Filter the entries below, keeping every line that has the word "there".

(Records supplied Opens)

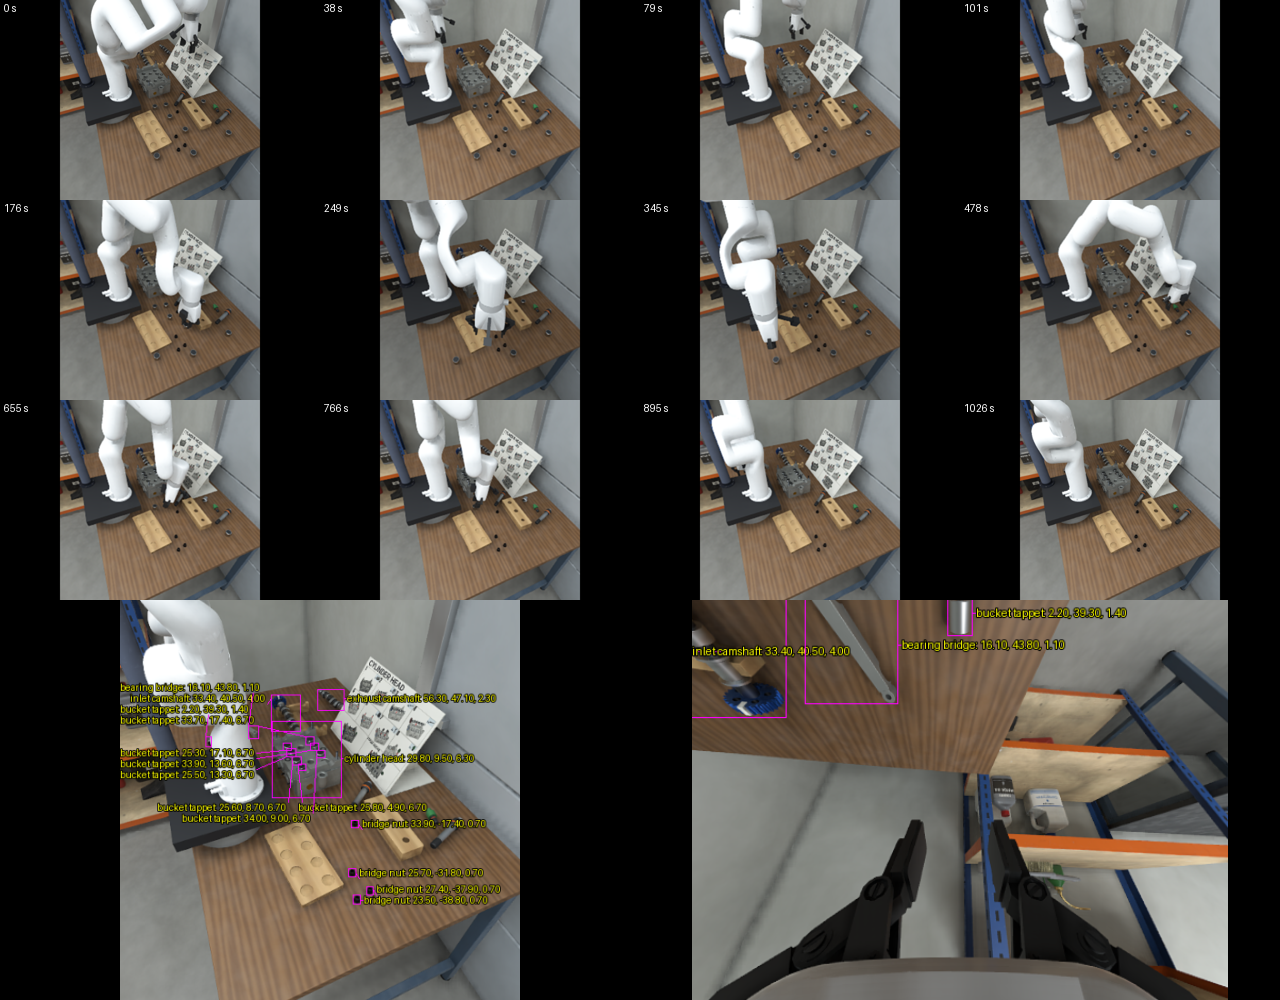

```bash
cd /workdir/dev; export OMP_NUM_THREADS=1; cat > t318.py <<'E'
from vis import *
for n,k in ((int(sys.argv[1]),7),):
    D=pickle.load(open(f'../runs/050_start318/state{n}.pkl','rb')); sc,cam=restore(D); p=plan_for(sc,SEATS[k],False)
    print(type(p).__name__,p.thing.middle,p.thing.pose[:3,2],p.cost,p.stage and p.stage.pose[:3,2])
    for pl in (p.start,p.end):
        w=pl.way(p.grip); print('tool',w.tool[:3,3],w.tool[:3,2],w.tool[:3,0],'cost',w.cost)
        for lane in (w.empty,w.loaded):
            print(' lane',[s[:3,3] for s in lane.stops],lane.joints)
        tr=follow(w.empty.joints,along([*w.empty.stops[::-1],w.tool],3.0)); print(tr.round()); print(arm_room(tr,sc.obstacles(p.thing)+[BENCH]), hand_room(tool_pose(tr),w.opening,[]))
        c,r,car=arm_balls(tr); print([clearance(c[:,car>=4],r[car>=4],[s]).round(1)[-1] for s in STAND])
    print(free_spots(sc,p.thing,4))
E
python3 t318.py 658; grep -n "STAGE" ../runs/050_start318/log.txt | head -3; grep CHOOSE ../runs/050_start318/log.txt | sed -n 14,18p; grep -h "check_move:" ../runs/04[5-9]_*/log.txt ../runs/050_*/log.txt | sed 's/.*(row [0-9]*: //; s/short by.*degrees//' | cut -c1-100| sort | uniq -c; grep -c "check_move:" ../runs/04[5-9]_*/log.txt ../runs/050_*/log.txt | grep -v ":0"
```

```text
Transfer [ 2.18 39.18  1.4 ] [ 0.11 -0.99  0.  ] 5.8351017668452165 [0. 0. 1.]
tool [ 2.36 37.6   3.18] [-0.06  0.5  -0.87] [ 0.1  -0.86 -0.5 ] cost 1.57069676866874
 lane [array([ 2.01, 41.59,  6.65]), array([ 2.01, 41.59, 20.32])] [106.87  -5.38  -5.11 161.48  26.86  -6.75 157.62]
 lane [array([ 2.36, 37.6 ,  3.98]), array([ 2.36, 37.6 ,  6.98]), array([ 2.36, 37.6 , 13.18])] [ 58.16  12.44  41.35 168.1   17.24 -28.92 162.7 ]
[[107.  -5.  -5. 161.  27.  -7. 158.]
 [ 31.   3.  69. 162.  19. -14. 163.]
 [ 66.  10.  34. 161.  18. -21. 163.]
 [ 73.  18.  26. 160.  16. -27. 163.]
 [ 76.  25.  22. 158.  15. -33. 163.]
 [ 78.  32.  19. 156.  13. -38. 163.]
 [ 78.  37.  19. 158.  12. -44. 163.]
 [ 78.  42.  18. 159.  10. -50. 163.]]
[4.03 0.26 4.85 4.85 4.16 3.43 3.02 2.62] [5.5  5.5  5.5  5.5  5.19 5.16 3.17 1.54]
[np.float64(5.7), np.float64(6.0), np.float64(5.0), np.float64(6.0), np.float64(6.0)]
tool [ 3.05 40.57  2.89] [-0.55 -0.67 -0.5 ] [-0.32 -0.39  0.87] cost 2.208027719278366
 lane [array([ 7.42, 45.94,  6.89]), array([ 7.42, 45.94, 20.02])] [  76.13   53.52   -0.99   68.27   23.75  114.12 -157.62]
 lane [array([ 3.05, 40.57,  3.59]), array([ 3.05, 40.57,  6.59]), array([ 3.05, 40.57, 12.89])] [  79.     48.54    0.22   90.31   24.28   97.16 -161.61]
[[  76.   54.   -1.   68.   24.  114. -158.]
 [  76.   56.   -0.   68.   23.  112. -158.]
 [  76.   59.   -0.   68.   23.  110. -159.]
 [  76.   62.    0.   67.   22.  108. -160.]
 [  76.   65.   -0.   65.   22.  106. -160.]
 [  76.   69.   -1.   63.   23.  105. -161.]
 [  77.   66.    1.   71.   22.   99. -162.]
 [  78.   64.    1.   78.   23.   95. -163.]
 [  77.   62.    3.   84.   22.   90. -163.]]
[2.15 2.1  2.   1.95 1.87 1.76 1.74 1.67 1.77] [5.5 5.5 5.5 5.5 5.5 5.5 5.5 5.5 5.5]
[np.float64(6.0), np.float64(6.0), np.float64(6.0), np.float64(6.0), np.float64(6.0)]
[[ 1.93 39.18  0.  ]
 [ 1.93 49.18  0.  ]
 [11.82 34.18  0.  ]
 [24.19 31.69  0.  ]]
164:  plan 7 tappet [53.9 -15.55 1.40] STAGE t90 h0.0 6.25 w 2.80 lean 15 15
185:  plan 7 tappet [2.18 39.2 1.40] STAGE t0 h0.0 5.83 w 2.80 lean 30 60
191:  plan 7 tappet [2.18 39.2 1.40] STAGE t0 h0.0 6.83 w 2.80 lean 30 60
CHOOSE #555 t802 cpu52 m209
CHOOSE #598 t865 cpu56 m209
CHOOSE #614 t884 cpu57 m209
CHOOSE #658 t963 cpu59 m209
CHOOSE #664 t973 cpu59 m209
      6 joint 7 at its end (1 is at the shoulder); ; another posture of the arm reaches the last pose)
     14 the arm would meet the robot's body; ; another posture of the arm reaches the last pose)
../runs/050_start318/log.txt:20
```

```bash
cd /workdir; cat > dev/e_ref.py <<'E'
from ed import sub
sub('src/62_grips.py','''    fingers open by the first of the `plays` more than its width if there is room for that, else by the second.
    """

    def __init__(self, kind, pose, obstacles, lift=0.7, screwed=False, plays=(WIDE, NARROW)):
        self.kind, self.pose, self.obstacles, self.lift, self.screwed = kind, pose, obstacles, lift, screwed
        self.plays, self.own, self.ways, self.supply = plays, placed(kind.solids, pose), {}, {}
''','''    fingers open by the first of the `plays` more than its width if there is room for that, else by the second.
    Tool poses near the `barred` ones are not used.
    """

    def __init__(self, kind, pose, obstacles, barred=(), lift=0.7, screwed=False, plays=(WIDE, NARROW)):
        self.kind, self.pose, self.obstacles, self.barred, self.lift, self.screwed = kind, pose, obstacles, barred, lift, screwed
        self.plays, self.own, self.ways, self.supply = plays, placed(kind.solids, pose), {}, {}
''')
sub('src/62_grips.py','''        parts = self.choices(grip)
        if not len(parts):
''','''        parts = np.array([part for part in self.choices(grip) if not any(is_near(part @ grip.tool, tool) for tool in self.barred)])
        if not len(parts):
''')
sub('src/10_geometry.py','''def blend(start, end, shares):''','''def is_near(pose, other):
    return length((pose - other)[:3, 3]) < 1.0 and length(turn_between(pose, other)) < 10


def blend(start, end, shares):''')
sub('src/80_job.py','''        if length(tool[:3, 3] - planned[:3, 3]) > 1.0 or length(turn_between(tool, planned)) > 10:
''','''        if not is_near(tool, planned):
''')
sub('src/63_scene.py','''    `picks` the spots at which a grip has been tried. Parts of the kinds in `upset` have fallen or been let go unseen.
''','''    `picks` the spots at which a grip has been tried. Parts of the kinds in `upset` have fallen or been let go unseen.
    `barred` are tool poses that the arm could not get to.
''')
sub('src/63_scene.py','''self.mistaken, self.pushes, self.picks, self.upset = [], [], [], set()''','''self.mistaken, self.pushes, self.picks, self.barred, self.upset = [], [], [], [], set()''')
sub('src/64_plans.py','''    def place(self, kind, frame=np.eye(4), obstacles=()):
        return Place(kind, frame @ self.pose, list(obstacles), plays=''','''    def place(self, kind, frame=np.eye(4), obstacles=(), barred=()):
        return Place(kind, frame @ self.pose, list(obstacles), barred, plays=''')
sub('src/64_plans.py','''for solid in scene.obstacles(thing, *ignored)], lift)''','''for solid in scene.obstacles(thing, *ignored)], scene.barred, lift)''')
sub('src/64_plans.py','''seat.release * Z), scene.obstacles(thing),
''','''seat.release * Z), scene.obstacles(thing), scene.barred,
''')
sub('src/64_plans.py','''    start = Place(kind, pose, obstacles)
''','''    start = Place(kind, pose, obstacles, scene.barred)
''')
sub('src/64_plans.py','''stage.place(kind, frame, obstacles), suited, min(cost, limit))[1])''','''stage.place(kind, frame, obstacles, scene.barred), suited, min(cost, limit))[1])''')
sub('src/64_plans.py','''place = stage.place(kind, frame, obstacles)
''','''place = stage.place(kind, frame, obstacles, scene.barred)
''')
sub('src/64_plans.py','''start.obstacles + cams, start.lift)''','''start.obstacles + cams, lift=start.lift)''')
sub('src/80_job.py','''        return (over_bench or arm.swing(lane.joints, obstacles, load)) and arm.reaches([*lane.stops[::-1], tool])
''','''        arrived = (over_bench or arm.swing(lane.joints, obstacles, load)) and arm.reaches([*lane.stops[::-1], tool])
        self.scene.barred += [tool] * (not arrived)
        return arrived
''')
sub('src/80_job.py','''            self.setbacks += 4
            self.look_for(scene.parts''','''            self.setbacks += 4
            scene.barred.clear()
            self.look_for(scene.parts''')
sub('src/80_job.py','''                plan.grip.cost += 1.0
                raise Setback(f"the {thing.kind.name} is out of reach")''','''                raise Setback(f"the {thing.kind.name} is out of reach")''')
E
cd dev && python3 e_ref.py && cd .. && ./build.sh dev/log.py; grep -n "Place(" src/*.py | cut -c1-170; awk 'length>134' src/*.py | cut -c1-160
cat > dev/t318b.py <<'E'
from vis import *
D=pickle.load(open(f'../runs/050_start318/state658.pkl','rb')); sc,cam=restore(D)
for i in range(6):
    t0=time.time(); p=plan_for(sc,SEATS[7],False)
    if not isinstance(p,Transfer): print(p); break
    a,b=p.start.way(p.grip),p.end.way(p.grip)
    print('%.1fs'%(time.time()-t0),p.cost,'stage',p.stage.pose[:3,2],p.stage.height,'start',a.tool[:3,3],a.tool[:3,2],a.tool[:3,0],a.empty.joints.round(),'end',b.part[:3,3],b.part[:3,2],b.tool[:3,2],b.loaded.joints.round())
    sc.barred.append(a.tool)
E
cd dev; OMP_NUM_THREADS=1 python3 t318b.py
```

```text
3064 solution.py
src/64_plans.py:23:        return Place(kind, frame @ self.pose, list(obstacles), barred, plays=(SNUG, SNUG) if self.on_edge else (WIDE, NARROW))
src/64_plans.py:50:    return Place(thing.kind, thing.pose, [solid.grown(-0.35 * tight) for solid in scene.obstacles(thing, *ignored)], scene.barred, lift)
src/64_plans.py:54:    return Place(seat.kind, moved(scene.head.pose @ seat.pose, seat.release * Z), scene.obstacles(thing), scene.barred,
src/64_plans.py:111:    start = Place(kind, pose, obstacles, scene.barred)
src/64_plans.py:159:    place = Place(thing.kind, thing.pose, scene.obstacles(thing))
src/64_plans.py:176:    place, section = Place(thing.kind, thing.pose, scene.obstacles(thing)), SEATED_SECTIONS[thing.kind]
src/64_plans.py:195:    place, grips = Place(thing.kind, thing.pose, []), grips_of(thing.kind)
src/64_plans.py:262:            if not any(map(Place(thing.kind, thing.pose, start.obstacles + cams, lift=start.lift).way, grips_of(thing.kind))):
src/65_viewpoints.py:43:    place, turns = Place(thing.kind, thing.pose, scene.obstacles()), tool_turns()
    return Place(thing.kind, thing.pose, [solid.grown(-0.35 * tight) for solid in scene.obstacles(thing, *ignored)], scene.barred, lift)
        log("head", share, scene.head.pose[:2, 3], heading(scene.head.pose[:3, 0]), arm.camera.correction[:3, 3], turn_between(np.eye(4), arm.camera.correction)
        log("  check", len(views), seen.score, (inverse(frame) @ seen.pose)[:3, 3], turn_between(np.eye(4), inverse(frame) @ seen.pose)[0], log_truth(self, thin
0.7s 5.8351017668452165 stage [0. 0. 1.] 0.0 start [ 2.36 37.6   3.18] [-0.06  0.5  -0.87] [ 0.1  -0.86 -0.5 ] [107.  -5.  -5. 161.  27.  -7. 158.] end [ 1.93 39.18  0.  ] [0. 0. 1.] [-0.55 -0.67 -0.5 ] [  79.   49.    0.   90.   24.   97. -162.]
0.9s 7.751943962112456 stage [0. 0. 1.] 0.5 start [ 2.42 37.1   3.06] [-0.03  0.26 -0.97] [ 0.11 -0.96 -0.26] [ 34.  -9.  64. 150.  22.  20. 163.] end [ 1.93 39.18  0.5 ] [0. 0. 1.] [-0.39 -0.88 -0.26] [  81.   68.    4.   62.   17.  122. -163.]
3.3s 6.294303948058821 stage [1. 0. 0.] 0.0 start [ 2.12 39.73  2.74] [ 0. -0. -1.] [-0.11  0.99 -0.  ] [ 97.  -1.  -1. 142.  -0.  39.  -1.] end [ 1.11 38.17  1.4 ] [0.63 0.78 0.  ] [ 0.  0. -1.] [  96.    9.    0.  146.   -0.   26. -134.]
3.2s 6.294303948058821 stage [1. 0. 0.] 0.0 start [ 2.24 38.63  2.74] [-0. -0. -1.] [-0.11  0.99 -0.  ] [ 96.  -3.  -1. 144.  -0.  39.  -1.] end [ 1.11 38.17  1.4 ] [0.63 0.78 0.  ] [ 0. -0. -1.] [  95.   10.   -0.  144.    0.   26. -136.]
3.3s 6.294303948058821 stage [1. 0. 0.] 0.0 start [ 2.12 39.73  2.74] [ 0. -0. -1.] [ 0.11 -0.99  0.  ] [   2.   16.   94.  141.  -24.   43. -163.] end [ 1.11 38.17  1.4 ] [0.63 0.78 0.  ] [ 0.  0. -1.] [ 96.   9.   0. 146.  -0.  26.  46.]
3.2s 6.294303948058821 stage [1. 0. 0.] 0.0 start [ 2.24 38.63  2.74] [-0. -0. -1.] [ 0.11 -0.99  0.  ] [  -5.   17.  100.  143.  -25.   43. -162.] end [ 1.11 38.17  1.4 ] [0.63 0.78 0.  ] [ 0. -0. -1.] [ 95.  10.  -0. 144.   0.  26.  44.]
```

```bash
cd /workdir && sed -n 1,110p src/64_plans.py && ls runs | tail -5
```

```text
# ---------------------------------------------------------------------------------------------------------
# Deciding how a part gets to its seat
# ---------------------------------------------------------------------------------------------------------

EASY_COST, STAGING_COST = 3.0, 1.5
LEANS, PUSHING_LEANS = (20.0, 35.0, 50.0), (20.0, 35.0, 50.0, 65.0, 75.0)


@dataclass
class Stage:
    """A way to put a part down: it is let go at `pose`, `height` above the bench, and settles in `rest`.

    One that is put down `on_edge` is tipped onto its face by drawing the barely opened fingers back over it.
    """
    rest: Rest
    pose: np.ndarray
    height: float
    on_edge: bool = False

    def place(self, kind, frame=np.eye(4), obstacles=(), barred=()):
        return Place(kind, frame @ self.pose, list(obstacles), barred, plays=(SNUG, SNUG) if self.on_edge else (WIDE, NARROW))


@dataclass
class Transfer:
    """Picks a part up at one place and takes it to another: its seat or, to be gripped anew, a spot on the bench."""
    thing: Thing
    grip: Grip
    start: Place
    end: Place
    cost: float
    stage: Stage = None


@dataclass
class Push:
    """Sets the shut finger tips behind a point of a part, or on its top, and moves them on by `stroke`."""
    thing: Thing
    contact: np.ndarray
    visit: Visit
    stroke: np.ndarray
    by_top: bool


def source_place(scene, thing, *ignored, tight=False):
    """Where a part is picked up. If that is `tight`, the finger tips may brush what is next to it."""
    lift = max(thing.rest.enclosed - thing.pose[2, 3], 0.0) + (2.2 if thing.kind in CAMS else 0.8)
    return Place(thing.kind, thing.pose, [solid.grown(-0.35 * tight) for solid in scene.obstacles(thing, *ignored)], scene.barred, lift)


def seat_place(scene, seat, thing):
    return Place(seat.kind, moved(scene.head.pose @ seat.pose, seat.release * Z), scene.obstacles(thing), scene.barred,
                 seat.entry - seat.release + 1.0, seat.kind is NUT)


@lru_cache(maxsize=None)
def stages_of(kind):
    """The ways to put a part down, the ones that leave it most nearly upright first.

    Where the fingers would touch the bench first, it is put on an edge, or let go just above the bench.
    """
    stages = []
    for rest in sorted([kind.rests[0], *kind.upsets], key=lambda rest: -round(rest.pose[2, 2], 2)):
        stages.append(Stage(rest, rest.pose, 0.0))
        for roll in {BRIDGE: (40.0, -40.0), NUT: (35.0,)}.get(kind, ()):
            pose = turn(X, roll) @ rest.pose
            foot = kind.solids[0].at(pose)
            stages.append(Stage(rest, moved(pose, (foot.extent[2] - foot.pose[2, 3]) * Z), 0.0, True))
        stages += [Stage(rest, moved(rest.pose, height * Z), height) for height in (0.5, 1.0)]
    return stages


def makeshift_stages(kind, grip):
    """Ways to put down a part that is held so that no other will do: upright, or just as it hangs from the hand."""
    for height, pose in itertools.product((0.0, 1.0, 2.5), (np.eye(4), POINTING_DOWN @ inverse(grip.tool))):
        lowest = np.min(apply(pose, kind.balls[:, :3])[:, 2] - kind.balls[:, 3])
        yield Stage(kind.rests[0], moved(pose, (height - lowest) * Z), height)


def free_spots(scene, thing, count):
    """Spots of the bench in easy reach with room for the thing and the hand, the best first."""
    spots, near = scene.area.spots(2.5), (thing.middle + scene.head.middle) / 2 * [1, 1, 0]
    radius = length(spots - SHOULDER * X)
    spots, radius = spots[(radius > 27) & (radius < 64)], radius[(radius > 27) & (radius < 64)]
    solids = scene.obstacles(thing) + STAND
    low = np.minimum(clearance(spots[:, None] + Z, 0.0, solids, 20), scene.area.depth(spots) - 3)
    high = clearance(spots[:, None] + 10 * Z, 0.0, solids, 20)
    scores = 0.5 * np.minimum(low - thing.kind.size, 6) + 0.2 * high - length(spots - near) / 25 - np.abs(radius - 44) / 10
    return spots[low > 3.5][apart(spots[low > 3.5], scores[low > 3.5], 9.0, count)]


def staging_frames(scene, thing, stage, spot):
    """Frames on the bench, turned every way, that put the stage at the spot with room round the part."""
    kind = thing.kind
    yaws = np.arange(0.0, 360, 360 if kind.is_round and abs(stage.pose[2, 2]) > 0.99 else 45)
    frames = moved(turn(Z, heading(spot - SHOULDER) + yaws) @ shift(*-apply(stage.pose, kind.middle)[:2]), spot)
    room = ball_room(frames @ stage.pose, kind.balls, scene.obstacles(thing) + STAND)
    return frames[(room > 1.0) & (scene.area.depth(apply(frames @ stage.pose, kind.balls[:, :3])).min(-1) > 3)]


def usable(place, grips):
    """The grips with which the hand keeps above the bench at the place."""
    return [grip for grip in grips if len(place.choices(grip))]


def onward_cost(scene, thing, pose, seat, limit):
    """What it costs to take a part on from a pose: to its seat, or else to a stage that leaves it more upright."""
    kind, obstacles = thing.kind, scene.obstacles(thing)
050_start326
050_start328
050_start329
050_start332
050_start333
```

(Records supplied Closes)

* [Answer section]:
sub('src/62_grips.py','''    fingers open by the first of the `plays` more than its width if there is room for that, else by the second.
''','''    fingers open by the first of the `plays` more than its width if there is room for that, else by the second.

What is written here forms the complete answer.